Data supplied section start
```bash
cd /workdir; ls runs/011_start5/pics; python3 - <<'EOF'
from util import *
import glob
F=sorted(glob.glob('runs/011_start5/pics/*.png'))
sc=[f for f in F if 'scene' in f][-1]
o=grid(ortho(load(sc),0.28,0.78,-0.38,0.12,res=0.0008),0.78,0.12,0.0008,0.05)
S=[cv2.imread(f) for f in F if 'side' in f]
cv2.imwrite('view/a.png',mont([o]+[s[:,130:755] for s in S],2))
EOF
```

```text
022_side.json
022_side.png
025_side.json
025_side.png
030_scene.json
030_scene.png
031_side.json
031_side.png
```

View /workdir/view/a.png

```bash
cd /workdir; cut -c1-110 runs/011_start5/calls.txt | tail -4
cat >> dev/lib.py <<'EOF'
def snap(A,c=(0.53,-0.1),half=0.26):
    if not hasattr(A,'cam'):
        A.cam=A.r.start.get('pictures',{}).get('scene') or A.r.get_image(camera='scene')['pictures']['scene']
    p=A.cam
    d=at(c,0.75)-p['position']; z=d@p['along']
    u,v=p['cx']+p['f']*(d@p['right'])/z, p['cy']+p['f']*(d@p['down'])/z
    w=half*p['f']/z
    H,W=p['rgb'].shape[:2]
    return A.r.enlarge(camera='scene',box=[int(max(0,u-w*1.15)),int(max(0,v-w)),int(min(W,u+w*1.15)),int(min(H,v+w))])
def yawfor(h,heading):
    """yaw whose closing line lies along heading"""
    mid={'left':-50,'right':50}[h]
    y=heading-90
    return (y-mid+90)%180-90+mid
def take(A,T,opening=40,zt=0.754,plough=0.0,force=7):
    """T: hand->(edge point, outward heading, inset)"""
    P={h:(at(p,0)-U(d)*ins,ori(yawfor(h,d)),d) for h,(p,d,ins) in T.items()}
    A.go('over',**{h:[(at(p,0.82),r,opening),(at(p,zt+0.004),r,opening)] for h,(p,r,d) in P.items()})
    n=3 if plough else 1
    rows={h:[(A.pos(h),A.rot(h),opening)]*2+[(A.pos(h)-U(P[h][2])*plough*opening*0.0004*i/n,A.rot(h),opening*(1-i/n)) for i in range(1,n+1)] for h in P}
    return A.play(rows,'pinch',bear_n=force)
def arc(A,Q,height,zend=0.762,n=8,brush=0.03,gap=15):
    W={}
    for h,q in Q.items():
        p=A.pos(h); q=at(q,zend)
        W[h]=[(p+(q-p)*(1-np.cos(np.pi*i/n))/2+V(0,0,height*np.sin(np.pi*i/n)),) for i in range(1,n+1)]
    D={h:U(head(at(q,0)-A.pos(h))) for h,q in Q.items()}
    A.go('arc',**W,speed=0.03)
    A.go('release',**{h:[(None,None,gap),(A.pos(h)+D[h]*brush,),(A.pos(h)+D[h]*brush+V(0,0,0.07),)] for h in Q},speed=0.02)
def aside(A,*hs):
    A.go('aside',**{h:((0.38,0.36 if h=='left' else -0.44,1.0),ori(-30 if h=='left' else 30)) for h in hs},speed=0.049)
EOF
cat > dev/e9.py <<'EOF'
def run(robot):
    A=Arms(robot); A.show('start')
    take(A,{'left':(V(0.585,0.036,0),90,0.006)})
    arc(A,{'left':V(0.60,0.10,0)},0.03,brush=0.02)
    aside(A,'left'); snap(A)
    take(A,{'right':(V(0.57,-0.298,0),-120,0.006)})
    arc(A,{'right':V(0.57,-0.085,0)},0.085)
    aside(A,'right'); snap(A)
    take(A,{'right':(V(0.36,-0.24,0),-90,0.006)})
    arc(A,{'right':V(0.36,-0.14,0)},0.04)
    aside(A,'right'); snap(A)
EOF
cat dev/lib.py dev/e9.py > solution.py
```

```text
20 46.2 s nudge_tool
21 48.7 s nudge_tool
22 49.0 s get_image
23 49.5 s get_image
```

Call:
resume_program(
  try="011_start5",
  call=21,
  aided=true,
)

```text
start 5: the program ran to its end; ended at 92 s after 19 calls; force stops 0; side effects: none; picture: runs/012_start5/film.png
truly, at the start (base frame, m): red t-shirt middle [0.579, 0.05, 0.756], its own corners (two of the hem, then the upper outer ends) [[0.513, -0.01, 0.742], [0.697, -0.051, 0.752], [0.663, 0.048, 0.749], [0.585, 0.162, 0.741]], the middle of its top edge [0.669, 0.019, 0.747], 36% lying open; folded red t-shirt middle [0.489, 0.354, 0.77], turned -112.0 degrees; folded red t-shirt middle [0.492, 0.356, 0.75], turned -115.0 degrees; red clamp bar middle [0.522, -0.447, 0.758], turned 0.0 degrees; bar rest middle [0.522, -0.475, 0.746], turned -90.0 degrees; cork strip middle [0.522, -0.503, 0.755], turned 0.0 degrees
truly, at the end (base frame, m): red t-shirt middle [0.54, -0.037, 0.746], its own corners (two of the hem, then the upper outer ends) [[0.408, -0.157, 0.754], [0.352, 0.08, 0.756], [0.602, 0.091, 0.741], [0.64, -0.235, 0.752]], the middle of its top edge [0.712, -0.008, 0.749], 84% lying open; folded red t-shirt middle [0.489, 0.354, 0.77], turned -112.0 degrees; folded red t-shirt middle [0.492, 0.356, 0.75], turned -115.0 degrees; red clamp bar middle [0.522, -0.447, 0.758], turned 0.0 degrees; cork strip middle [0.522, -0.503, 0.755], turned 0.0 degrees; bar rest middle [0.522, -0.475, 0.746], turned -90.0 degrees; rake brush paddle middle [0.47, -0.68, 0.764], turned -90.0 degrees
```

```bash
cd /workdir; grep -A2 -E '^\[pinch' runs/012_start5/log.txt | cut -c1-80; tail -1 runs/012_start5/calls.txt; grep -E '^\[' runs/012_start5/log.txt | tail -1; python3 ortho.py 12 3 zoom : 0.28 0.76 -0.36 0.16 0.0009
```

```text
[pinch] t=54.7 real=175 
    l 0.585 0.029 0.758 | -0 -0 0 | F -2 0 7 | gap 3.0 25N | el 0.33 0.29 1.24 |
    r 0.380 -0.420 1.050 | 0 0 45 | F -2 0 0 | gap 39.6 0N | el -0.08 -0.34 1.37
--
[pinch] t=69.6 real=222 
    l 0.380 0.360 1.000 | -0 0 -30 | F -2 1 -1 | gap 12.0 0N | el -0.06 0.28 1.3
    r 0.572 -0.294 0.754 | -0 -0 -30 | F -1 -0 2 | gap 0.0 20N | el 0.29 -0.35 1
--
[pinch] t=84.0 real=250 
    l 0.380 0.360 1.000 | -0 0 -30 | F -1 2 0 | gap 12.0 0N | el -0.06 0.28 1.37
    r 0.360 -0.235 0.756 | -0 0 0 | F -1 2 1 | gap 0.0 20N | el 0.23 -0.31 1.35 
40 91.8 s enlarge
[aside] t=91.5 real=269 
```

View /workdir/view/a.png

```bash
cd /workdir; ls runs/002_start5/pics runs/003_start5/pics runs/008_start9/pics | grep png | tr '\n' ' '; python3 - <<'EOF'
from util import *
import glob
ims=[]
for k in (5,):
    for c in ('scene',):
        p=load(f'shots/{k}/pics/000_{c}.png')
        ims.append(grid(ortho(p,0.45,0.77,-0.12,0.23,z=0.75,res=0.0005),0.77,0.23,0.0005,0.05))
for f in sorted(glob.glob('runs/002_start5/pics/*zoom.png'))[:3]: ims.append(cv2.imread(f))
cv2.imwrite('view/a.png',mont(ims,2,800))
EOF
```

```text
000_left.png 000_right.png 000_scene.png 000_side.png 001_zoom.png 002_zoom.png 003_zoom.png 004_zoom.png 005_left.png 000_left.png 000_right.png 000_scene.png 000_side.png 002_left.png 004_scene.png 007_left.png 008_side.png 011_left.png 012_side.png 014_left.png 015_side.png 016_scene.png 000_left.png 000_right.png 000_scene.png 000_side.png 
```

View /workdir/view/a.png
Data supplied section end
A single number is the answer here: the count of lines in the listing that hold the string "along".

2